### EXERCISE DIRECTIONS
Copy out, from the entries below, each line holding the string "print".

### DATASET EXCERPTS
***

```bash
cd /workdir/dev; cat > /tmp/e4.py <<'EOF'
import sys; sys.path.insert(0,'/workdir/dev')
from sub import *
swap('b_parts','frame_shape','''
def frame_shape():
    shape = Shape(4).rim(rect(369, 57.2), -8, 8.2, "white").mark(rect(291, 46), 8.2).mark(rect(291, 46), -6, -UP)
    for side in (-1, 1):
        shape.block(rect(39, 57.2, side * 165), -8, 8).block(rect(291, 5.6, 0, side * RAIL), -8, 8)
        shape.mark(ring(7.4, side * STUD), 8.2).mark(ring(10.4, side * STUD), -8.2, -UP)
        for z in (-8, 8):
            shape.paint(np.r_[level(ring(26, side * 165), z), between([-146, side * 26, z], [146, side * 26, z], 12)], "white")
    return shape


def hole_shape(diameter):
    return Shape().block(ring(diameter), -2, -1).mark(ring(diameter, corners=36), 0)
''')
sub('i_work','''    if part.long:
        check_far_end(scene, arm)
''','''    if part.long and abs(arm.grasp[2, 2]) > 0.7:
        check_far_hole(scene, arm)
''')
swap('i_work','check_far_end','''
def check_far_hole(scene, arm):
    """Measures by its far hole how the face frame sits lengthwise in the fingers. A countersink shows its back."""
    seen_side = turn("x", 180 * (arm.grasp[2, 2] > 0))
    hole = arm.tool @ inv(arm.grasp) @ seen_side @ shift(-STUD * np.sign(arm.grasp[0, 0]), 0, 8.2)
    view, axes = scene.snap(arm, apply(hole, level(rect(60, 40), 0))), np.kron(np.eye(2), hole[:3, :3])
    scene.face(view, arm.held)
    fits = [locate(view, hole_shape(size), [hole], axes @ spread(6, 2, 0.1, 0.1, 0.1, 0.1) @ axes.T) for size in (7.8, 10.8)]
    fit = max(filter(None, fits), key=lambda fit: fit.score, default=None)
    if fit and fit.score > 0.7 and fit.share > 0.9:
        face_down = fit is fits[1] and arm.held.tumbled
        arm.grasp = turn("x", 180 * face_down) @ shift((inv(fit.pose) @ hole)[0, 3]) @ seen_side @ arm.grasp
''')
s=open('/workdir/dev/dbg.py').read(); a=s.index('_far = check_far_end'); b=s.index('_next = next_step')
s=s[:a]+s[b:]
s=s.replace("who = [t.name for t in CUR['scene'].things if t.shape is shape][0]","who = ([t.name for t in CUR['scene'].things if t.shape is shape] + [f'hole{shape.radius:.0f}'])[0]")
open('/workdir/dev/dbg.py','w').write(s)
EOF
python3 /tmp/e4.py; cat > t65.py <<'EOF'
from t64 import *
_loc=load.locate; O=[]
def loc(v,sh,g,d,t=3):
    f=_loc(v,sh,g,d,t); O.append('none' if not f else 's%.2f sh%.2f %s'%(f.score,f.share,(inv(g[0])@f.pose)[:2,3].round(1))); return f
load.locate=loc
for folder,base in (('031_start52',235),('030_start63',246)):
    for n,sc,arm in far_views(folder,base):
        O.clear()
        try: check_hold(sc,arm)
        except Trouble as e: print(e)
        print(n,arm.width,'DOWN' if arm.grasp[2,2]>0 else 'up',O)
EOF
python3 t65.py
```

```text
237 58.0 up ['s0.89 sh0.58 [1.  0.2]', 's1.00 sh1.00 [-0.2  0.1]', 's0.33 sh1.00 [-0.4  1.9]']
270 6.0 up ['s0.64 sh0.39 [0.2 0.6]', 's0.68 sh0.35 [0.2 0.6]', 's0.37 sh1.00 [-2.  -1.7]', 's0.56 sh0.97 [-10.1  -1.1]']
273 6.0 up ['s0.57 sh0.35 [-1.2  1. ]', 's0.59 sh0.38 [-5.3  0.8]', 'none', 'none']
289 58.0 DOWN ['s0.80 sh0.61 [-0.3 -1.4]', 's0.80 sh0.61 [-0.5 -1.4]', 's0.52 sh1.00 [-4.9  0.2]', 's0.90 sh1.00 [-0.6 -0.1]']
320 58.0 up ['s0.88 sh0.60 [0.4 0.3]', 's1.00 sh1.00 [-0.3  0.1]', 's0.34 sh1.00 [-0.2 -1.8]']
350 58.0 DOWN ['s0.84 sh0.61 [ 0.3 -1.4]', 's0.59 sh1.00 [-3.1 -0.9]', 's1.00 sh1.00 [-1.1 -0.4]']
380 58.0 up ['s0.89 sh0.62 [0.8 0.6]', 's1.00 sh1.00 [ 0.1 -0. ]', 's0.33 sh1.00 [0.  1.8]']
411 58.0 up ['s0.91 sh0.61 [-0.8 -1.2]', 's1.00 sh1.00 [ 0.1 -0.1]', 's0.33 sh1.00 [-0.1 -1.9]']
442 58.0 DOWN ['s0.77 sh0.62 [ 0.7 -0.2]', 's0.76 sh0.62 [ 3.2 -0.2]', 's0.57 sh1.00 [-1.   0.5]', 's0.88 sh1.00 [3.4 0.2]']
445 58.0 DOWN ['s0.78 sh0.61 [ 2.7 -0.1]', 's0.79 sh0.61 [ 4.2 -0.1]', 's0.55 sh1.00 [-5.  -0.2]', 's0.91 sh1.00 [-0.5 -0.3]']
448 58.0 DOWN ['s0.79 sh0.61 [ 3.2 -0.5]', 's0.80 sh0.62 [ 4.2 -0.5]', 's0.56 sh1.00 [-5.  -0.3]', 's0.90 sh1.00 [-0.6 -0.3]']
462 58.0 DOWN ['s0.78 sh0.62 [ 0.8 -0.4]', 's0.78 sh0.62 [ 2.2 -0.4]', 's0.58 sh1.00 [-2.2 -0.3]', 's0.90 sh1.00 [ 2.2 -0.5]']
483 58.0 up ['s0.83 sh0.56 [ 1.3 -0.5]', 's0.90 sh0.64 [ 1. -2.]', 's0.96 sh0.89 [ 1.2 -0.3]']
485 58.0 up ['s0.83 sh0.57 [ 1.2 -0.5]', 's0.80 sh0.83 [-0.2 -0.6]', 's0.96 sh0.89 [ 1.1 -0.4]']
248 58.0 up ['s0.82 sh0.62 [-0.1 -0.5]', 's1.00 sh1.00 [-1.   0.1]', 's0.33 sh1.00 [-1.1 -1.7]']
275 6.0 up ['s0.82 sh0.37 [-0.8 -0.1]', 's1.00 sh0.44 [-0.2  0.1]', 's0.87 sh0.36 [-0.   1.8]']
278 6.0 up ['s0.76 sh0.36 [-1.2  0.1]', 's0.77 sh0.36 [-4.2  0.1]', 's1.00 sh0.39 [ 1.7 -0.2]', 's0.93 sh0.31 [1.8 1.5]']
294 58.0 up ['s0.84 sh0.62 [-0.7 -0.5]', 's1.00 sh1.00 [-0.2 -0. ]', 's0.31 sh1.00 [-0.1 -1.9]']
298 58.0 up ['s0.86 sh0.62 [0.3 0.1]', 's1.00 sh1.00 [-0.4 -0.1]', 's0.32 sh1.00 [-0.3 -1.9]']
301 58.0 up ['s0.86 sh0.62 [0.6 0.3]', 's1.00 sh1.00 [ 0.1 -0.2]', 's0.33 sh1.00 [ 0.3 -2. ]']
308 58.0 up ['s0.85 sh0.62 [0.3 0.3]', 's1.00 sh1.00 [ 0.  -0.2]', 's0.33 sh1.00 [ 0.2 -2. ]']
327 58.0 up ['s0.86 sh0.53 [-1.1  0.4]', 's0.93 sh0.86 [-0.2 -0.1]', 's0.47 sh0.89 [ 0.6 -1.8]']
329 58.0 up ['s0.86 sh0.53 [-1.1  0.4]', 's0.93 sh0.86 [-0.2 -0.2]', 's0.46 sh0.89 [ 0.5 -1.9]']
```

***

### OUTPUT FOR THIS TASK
        except Trouble as e: print(e)
        print(n,arm.width,'DOWN' if arm.grasp[2,2]>0 else 'up',O)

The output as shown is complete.